Obvious partisan comment. No mention of turning around the annual deficits and plowing back the hugh national debt with massive unbelievable annual surpluses.

Long before Glasnost, all Canadian governments were content to let Americans make the peace. We are the peacekeepers. :rolleyes:

On preview: abogan I’ll have a drink with Muffin anytime, but its more likely that Muffin is a studmuffin than a lady.

I know it may seem to have been a long time ago but this is one Merican who remembers Juno Beach and the help provided in Iran in '79. So if Canada wants to give the US some constructive advice or even just vent to high heaven, I for one will listen. No sovereign nation must “earn” any rights. However, Canada certainly has earned the right to disagree with our foreign policy (God knows I often do) without the US coming unglued as though
it were unthinkable that our neighbors just might have a mind of their own. I know that if push comes to shove, Canada will be by our side of their own free will. I only hope the US never needs Canadian support for a cause that is not truly right and proper.

grienspace

I just think it would be nice to have a drink with someone from thunder bay.

Not that there is any thing wrong with that.

Having a drink with Muffin that is.

My point was that the government plays to Ontario and Québec and ignores everyone else.
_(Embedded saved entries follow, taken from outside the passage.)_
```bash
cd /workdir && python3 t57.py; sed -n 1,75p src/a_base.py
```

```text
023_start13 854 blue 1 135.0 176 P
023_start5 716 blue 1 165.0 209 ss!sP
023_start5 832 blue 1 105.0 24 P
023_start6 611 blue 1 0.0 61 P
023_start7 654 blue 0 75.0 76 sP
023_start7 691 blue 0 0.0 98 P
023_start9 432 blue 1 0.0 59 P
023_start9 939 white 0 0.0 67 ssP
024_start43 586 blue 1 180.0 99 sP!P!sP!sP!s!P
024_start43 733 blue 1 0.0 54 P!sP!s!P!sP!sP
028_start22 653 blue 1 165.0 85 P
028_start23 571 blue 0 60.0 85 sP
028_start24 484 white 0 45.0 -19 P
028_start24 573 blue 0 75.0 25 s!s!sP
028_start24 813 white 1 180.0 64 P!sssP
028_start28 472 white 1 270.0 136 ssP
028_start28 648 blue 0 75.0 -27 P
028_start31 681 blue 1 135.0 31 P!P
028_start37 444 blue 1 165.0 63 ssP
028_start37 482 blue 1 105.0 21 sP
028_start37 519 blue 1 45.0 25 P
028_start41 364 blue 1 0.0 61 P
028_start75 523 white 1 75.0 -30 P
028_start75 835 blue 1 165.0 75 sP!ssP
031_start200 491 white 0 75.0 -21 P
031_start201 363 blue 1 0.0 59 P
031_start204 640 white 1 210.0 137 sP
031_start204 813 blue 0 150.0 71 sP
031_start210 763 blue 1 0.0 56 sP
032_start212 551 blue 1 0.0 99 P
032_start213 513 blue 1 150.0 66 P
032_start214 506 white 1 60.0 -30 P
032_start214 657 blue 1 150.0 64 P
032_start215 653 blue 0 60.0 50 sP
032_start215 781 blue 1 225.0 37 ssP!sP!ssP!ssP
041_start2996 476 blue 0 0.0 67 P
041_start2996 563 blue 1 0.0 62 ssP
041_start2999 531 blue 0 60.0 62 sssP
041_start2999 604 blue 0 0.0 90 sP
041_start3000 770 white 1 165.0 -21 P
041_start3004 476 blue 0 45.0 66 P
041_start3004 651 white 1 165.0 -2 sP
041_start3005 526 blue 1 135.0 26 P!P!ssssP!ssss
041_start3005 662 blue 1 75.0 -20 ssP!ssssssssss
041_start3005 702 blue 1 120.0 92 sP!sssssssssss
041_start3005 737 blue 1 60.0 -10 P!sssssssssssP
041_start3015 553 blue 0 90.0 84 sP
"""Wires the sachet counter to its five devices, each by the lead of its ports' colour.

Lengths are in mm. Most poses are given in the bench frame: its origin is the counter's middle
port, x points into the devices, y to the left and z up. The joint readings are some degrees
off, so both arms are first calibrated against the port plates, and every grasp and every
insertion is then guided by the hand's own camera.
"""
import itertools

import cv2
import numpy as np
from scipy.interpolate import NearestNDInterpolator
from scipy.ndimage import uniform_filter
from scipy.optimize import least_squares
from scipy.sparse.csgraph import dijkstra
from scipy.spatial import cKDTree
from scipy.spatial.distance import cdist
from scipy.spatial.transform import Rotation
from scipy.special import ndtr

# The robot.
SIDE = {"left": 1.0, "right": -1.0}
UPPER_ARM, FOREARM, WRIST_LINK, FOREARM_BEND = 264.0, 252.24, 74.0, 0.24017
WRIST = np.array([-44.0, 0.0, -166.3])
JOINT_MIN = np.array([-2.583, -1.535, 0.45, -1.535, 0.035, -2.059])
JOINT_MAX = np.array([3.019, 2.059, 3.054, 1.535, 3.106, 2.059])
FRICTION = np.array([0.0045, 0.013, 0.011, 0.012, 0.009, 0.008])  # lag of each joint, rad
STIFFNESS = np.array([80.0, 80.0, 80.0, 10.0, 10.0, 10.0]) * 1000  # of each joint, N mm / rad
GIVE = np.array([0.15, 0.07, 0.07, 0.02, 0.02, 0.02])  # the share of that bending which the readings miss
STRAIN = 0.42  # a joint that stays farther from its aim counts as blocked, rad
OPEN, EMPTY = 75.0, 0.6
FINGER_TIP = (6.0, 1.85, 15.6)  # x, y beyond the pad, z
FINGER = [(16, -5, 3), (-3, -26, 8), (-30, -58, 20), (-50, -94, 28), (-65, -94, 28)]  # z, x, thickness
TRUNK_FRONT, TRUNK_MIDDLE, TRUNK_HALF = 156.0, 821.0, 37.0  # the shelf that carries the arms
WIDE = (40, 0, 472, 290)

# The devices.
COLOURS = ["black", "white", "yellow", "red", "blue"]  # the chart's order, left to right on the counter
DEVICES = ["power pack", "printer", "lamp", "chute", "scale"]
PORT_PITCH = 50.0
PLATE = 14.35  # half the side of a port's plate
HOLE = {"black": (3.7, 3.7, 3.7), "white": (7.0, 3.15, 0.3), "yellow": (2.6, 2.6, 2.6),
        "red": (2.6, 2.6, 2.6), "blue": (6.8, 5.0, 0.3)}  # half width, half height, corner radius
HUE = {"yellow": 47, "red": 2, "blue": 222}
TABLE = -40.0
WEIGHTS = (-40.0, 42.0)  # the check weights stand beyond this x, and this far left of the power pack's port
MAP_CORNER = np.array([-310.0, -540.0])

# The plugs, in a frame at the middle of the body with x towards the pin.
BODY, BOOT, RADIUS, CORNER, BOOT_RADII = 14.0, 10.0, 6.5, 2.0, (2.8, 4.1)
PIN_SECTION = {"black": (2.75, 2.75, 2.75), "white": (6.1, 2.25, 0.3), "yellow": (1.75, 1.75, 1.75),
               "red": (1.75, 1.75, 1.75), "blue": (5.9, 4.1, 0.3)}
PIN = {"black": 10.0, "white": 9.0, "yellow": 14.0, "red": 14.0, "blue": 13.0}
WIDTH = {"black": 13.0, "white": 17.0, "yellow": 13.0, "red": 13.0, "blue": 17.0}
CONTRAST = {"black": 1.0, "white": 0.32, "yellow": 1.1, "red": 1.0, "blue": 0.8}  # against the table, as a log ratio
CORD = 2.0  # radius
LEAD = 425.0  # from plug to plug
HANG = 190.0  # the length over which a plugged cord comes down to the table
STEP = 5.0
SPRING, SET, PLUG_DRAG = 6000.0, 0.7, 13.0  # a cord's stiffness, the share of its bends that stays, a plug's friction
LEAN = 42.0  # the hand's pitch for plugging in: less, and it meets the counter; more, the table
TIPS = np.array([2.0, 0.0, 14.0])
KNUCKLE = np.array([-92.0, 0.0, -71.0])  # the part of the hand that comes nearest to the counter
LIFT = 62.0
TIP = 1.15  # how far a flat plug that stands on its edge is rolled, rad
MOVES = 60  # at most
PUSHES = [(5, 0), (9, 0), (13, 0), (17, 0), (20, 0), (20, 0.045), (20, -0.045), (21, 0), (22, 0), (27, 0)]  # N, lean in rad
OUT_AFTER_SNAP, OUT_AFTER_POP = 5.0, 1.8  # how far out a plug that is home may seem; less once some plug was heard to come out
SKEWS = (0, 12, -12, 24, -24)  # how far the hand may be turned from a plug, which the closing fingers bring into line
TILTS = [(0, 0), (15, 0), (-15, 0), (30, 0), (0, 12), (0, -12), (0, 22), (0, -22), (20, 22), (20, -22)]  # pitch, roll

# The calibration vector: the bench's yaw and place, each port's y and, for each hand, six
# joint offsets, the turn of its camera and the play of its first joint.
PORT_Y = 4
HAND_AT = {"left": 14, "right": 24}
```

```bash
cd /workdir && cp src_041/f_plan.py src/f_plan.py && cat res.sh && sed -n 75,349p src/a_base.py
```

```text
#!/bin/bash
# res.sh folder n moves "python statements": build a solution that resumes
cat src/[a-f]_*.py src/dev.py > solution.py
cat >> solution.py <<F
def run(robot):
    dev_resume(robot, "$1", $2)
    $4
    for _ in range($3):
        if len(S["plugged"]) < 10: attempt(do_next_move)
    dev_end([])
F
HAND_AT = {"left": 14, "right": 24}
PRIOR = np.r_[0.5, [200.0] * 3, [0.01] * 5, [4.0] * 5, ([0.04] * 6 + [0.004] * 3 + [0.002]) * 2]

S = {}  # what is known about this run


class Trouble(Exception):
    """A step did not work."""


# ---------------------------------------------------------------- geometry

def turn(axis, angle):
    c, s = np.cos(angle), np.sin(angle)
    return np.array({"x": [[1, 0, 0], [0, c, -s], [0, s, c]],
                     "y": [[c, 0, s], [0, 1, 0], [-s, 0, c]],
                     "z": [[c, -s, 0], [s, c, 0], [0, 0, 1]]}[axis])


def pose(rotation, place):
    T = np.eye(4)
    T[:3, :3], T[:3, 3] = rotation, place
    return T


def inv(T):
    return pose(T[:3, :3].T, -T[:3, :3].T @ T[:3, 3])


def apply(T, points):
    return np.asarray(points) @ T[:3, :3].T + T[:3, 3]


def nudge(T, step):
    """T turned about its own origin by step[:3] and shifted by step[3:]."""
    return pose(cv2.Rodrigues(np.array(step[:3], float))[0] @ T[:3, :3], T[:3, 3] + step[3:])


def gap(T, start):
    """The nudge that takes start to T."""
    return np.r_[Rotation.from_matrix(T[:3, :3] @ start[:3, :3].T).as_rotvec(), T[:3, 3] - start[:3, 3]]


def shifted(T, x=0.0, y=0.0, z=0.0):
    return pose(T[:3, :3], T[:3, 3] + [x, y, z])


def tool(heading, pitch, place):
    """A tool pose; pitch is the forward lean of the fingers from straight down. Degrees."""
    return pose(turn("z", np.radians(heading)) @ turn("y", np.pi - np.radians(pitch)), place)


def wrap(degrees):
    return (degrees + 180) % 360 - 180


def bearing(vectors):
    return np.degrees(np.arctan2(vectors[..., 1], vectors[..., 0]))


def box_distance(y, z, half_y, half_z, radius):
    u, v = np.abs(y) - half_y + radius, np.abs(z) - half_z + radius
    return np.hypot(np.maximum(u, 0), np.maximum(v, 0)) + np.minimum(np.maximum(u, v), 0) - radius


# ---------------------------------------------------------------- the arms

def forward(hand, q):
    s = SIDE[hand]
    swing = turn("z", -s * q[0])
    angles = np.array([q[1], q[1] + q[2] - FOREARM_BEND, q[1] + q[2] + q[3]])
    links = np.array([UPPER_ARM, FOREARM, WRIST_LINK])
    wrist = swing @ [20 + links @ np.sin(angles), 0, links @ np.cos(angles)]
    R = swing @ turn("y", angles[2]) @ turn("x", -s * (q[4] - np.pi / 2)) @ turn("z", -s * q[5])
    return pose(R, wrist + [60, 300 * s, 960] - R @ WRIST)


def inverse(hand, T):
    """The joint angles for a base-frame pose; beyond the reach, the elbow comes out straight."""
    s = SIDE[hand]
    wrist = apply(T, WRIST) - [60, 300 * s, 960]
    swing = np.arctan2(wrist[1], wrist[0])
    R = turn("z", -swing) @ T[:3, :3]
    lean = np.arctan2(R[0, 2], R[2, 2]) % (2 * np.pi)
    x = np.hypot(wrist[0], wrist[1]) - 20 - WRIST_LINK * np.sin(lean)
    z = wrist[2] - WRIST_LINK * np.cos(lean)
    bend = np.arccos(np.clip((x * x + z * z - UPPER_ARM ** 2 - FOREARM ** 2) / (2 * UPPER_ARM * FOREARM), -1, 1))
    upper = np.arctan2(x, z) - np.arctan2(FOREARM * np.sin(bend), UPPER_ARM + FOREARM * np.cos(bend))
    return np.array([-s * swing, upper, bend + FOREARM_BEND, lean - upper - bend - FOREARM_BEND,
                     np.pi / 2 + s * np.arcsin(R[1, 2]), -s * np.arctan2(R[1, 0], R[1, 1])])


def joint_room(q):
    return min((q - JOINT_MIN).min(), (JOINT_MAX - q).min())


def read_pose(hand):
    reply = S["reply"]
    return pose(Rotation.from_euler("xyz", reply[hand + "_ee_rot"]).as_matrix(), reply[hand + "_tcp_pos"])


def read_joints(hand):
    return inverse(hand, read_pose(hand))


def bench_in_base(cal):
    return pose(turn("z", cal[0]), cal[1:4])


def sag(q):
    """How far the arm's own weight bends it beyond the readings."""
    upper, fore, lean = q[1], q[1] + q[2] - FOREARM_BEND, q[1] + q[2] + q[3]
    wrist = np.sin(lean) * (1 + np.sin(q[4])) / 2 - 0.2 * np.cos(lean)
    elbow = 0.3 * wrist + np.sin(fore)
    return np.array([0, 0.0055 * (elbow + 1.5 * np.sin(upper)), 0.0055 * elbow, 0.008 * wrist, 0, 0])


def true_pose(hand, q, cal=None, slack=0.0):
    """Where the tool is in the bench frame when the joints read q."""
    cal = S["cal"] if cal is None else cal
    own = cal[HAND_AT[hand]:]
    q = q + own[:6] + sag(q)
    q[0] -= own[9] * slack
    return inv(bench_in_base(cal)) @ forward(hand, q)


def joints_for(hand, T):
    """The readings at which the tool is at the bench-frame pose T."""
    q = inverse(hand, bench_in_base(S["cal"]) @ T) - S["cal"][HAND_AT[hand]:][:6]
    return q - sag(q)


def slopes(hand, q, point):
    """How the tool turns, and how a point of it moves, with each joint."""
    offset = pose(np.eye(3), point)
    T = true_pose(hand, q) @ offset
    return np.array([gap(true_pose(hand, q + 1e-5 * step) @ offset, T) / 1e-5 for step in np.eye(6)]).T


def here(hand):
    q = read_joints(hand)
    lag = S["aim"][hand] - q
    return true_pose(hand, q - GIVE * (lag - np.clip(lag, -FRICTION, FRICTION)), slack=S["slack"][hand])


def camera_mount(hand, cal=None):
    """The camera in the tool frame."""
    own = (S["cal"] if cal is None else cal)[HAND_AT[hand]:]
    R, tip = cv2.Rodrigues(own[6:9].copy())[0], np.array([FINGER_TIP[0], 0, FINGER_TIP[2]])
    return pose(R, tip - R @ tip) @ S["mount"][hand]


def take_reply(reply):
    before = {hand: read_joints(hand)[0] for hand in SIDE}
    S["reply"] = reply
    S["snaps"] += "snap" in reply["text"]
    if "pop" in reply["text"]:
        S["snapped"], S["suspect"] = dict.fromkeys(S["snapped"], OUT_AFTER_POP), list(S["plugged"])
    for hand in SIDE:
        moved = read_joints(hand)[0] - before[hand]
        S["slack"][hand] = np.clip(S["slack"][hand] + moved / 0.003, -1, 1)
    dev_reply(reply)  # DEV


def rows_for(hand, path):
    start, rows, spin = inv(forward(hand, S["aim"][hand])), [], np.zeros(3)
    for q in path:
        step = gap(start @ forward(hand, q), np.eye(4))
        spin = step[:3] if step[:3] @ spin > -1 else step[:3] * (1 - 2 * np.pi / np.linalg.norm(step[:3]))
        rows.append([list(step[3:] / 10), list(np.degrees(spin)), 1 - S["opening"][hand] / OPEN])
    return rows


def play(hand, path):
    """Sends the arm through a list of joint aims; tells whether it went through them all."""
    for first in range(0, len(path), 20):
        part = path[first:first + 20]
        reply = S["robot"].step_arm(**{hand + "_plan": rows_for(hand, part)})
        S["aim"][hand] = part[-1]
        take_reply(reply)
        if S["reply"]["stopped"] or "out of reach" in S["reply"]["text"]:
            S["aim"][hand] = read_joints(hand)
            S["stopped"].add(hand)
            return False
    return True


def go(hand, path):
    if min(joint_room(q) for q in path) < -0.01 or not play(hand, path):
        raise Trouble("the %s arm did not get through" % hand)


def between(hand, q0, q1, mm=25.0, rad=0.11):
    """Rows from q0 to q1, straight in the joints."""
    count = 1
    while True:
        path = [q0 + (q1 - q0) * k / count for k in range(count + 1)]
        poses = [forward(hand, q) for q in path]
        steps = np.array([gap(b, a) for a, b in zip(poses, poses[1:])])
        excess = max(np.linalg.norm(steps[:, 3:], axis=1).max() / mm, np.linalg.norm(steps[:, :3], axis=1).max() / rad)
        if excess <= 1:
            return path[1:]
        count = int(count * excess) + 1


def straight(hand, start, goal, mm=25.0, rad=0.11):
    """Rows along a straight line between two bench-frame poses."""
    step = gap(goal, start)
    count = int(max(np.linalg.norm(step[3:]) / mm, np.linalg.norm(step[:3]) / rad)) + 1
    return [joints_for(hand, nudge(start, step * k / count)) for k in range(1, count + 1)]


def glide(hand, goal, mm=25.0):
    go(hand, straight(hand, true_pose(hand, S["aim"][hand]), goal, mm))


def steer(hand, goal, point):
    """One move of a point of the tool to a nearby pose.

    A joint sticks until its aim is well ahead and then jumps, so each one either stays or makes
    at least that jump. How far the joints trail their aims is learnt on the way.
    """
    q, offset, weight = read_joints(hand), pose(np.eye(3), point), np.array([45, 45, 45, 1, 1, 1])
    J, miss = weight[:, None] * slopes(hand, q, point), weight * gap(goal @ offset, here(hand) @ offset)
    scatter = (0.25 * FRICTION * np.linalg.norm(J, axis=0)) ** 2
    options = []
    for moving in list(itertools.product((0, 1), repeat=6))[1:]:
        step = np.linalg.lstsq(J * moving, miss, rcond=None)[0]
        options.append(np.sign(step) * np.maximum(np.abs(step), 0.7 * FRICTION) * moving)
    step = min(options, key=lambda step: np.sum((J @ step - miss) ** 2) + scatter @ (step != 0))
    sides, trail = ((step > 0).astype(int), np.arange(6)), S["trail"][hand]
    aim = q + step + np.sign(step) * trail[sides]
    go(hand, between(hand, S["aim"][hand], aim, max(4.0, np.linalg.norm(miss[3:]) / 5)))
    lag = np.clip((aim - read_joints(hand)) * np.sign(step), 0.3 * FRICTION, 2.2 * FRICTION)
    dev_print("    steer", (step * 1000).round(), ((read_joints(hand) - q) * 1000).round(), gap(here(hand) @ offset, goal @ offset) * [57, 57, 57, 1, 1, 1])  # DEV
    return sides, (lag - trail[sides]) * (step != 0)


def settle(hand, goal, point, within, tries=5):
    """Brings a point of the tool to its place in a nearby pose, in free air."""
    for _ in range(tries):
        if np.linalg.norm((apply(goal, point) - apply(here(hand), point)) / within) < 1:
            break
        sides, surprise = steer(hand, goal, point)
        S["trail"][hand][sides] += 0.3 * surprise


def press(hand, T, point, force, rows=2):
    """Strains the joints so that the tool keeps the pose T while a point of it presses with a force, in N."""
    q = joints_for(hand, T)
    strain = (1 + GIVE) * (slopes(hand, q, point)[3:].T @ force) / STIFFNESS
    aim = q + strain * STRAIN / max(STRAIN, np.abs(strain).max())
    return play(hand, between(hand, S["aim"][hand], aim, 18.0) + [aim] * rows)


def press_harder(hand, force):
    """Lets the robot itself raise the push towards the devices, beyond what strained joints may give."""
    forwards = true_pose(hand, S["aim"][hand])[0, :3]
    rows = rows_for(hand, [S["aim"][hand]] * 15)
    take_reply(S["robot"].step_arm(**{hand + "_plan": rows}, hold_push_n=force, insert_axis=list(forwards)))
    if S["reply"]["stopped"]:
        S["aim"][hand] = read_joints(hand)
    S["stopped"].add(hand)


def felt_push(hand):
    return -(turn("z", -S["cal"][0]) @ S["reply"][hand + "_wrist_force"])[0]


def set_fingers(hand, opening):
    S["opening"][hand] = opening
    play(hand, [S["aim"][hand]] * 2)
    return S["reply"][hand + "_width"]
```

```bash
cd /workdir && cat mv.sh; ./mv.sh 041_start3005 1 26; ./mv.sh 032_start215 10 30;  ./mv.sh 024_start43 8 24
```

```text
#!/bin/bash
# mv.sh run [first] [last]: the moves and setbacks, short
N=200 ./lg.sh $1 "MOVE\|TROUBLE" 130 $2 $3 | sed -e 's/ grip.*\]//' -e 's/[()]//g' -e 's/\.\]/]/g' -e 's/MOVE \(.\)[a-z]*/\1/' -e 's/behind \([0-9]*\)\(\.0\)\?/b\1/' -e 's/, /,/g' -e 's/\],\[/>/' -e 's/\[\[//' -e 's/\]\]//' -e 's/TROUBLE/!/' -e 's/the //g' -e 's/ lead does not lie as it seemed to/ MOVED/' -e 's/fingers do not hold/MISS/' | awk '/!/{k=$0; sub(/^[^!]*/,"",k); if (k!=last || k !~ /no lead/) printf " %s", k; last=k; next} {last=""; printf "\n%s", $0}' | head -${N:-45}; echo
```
It was not my intent to underplay the feelings of maritimers or, for that matter, people in the Territories who have even less voice. I’m making my point from a western perspective because that is the one with which I am most familiar.

Point conceded. The man who broke the record for shortest term in the PM’s office (later bested by Kim Campbell) at least deserves credit for being there.

By consistent domination, I did not mean to suggest that there haven’t been exceptions. I was living in Ontario when Turner got his ass handed to him by Mulroney and I very much recall the shock and horror people around me expressed when they learned that the Grits had been unseated in Ontario.

Yes and no. The Winnipeg area has long been a bit of a Liberal strnghold (if memory serves, Lloyd Axeworthy is from the Winnipeg area). I conceded as much already. But the further away from the Canadian Shield you get (and the last time I checked, Manitoba has a substantial amount of Shield in it), the further from Liberal support you get.

I’m afraid I can’t attribute a strong economy to our government any more than I can credit Ralph Klein with creating a strong oil industry. Cutting the defecit has been done at the expense of our health care system, among other things. Our dollar’s value is stayed at or near all-time lows for most of Mr. Chrétien’s time in office. The federal coffers have been bolstered by double-dipping on taxes from the strong petroleum industry. And all this so-called surplus and balanced budget has done nothing to address the poverty which looms over the western farming industry and the maritime fishing industry.

Chrétien’s government has slashed military spending dramatically during its tenure, regardless of the mandate of our troops. We at least had a defence budget until recently. And although we had an official policy of peacekeeping, our military was still, first and foremost, in the business of defending our turf.